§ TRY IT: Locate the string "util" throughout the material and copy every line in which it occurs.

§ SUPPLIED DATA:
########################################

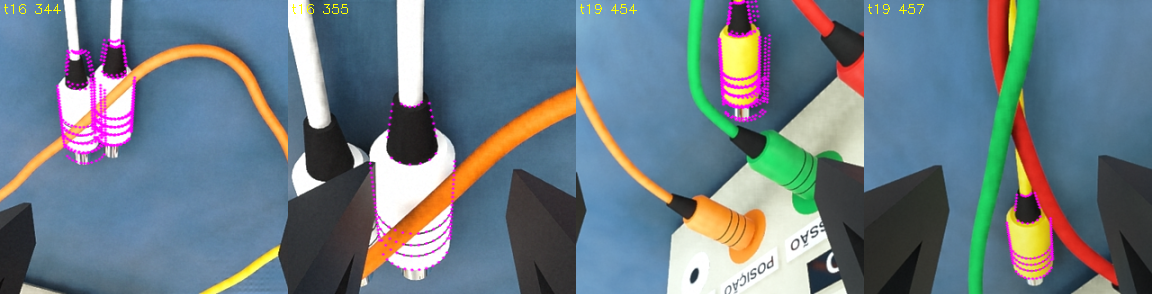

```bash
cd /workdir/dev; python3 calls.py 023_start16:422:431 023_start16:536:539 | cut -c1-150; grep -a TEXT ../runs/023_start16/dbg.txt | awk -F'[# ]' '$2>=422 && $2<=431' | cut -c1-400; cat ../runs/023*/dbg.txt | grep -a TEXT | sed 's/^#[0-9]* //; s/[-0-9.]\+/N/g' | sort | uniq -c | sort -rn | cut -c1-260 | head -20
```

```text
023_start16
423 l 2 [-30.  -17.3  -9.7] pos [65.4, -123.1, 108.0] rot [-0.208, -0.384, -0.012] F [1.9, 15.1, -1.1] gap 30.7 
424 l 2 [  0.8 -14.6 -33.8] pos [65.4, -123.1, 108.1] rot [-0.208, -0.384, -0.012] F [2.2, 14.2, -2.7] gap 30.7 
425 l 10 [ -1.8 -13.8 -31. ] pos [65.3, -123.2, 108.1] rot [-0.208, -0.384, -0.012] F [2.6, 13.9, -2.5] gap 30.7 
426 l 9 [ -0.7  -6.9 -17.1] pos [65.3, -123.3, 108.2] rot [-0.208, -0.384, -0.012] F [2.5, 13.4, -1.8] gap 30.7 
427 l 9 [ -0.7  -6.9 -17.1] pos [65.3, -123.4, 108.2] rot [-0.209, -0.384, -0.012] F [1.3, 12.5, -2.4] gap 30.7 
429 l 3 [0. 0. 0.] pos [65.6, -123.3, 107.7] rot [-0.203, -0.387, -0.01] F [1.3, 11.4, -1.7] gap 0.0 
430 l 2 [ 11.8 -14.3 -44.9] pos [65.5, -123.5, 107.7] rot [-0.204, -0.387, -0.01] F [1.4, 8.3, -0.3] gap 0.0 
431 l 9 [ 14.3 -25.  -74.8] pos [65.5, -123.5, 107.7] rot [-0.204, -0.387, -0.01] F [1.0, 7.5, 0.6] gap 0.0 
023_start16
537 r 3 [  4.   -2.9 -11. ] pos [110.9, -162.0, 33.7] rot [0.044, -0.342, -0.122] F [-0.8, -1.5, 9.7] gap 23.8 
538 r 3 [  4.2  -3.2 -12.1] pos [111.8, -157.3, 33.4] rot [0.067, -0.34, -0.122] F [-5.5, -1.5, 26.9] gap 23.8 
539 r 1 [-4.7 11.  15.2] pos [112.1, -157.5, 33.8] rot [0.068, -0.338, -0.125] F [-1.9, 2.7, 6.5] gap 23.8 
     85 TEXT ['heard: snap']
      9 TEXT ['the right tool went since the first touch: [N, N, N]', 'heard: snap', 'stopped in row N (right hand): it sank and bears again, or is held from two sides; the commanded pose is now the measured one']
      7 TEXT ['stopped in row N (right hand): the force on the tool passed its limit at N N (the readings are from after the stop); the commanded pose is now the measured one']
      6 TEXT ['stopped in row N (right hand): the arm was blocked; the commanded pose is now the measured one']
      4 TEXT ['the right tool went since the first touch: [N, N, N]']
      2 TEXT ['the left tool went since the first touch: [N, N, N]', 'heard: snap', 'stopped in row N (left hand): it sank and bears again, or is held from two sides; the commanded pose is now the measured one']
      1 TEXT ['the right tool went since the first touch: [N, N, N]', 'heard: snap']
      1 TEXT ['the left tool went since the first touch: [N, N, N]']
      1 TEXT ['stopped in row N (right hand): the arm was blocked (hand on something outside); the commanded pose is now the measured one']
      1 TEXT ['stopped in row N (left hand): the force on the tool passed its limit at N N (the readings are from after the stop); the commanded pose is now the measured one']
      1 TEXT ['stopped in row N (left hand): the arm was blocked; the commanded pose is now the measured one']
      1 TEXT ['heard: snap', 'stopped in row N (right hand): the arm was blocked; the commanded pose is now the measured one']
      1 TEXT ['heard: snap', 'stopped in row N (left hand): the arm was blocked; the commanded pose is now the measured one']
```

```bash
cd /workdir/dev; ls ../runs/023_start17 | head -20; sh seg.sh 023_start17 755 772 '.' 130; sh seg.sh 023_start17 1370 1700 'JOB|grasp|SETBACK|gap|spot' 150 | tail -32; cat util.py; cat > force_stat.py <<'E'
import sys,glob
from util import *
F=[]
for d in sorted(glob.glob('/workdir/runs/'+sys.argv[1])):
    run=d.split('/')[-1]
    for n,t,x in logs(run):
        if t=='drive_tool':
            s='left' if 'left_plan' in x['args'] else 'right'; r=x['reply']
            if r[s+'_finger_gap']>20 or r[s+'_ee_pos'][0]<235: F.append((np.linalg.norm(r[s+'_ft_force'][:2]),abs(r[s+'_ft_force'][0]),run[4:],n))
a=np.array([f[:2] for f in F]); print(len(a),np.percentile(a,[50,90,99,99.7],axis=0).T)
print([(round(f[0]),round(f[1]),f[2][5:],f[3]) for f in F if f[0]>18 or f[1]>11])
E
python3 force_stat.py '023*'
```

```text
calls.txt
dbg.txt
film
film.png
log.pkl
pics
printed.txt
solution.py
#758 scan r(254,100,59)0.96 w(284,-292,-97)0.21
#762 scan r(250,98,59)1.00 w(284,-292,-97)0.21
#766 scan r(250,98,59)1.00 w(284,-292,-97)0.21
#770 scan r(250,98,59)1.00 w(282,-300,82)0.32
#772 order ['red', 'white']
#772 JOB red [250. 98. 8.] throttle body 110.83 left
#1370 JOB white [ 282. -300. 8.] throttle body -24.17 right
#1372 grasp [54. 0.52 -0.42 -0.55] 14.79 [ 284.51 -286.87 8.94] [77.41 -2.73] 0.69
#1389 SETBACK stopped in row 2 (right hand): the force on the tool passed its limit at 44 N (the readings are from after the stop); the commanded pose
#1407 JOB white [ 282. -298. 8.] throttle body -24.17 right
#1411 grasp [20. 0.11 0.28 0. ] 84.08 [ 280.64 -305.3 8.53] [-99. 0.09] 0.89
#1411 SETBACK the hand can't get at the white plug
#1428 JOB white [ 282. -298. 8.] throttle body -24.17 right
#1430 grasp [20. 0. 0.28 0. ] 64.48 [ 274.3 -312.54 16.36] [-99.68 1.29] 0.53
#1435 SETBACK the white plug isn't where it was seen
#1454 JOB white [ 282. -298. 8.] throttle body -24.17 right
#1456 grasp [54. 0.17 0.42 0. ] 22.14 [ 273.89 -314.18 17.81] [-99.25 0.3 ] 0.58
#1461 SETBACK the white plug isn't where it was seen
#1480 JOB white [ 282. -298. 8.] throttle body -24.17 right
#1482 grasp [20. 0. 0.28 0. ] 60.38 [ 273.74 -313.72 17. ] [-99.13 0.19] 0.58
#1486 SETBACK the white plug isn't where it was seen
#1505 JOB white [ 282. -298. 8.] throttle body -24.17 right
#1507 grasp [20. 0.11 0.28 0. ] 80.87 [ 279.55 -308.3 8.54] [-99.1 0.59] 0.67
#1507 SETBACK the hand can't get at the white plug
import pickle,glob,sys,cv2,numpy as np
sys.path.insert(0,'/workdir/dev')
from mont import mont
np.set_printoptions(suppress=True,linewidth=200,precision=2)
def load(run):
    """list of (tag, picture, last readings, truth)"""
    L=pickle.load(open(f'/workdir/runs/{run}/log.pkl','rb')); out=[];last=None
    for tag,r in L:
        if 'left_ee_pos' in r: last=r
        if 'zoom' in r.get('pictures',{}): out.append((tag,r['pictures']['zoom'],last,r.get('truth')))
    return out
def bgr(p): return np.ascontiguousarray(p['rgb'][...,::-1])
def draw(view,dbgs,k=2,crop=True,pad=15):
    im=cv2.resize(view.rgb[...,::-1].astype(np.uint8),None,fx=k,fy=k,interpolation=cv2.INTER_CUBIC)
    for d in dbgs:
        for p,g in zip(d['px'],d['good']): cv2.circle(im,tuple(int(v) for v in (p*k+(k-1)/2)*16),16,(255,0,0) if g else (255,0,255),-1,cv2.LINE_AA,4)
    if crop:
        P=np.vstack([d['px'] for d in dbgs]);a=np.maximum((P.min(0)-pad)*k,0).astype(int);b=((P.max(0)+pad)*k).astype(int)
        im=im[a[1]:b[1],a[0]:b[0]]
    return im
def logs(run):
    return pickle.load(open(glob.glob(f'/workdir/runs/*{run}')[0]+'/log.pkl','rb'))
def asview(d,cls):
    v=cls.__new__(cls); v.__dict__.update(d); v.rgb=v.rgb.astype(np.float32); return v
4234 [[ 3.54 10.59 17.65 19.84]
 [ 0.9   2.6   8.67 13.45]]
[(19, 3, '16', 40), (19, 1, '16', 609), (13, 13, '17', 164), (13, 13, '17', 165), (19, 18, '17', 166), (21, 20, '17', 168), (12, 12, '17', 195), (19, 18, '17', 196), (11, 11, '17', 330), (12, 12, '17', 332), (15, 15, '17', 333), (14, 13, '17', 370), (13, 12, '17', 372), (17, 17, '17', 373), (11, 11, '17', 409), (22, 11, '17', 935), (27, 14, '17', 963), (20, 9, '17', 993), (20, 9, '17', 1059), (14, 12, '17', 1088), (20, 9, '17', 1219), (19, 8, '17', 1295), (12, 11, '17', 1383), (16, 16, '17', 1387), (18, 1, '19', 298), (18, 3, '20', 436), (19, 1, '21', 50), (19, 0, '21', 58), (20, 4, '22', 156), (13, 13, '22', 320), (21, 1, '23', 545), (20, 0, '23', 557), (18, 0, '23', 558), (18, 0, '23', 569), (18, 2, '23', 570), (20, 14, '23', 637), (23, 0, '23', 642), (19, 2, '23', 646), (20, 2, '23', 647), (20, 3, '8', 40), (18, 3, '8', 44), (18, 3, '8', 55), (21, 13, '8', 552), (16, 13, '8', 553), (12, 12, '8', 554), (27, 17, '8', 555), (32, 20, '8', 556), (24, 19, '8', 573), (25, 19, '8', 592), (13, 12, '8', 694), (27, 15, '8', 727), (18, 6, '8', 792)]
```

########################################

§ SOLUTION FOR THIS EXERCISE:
cd /workdir/dev; ls ../runs/023_start17 | head -20; sh seg.sh 023_start17 755 772 '.' 130; sh seg.sh 023_start17 1370 1700 'JOB|grasp|SETBACK|gap|spot' 150 | tail -32; cat util.py; cat > force_stat.py <<'E'
from util import *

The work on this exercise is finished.